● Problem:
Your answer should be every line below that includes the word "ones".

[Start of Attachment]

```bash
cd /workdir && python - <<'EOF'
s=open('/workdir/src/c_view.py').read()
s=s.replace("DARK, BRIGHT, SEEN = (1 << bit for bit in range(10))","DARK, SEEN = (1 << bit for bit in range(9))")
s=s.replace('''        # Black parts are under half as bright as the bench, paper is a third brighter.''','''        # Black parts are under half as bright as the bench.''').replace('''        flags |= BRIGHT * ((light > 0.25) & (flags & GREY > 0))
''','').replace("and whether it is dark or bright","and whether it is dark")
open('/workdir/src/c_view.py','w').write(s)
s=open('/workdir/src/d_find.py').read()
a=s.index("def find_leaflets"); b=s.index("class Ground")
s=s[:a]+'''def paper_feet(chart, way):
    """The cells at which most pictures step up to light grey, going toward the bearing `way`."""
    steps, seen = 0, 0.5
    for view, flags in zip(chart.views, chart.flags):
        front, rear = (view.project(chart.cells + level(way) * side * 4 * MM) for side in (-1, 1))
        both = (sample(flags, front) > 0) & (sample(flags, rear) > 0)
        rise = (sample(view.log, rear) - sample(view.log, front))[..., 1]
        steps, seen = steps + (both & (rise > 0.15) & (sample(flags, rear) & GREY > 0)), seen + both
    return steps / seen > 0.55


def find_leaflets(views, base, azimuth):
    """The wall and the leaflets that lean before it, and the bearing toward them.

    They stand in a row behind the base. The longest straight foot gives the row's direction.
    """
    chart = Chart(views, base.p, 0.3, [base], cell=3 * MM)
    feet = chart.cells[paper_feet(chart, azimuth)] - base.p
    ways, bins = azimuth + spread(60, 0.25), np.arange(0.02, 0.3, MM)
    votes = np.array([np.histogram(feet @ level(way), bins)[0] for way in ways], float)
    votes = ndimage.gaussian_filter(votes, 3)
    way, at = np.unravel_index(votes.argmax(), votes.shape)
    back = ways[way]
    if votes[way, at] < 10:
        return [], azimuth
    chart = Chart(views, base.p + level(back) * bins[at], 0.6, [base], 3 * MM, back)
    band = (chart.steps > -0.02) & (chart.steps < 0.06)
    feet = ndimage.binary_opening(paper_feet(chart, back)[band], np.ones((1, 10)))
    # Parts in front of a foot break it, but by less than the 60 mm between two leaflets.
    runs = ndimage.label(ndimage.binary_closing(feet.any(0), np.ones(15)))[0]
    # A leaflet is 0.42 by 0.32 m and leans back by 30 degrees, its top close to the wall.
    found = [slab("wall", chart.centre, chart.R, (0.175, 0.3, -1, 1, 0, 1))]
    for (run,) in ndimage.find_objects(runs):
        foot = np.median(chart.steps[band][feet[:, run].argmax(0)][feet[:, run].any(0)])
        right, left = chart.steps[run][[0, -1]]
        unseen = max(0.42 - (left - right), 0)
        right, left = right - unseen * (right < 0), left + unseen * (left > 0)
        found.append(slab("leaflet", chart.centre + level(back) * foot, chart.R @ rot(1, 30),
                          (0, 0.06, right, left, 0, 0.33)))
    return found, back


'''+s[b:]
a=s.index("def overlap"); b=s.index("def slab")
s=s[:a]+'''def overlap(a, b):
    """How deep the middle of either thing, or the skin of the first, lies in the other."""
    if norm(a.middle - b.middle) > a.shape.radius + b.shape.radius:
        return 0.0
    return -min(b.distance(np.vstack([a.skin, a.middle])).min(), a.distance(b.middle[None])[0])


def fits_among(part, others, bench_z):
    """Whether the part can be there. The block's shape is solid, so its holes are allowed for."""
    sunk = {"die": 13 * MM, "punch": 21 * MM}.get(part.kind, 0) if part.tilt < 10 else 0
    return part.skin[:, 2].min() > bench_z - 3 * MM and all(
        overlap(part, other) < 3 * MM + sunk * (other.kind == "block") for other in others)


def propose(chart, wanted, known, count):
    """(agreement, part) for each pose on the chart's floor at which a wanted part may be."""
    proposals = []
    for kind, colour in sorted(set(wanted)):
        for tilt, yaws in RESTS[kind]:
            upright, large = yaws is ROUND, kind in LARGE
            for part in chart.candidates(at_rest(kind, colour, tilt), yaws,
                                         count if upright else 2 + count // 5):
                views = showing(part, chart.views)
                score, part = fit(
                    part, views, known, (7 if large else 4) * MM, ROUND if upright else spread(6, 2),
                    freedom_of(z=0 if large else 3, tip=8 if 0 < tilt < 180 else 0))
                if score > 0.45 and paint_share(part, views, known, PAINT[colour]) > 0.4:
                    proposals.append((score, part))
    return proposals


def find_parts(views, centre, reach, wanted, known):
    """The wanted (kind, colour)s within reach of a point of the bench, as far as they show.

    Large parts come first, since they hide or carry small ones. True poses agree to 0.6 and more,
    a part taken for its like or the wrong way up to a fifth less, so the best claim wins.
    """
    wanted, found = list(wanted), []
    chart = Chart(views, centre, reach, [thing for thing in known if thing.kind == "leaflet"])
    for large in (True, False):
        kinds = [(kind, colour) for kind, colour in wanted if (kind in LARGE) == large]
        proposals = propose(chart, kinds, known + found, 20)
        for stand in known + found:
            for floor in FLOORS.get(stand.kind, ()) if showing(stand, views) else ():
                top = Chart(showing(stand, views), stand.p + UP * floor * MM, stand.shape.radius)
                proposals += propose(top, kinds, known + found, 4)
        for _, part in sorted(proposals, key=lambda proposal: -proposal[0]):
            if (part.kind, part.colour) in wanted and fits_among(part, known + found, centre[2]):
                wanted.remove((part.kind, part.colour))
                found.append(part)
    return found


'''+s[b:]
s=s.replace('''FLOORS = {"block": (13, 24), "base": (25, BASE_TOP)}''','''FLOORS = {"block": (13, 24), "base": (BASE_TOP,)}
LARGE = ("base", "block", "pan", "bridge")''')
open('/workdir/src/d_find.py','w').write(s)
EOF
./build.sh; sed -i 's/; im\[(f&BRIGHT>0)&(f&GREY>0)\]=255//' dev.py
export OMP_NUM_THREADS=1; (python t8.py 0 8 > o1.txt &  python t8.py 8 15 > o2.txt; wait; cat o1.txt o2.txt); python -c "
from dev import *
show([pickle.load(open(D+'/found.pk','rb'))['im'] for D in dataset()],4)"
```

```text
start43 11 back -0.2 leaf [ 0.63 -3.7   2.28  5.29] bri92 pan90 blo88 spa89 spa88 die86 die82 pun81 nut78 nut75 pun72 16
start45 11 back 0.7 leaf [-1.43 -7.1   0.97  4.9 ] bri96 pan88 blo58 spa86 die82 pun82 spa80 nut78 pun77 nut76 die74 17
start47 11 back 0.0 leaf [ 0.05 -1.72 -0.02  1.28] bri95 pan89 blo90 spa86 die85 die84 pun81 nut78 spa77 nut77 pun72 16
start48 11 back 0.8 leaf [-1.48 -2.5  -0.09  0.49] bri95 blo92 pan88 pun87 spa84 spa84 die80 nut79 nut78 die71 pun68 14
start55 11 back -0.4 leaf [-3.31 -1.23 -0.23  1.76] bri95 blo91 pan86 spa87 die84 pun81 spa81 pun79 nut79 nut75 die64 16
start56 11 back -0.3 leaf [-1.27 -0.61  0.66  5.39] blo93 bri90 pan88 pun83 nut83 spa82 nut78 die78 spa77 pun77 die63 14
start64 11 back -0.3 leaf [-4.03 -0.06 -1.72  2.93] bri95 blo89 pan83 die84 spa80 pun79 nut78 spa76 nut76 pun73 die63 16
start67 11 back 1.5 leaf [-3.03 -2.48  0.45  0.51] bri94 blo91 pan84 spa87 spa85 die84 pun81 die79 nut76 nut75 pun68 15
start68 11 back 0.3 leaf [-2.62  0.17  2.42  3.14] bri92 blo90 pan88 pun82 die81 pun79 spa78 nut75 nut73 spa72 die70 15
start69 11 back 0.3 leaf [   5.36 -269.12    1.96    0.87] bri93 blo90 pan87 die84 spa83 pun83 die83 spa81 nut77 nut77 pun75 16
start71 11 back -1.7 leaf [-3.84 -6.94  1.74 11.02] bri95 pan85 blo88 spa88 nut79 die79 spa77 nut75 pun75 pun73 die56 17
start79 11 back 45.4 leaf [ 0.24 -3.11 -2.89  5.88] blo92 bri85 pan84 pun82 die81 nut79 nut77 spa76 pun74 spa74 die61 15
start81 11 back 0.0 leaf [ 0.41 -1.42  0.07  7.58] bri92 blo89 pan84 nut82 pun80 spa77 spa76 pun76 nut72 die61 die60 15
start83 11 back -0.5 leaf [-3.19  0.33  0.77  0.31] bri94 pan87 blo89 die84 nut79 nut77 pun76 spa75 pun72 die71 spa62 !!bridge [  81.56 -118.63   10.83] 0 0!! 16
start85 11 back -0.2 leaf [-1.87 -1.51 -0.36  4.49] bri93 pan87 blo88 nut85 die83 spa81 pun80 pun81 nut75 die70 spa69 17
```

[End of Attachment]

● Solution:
    feet = ndimage.binary_opening(paper_feet(chart, back)[band], np.ones((1, 10)))
    runs = ndimage.label(ndimage.binary_closing(feet.any(0), np.ones(15)))[0]
    Large parts come first, since they hide or carry small ones. True poses agree to 0.6 and more,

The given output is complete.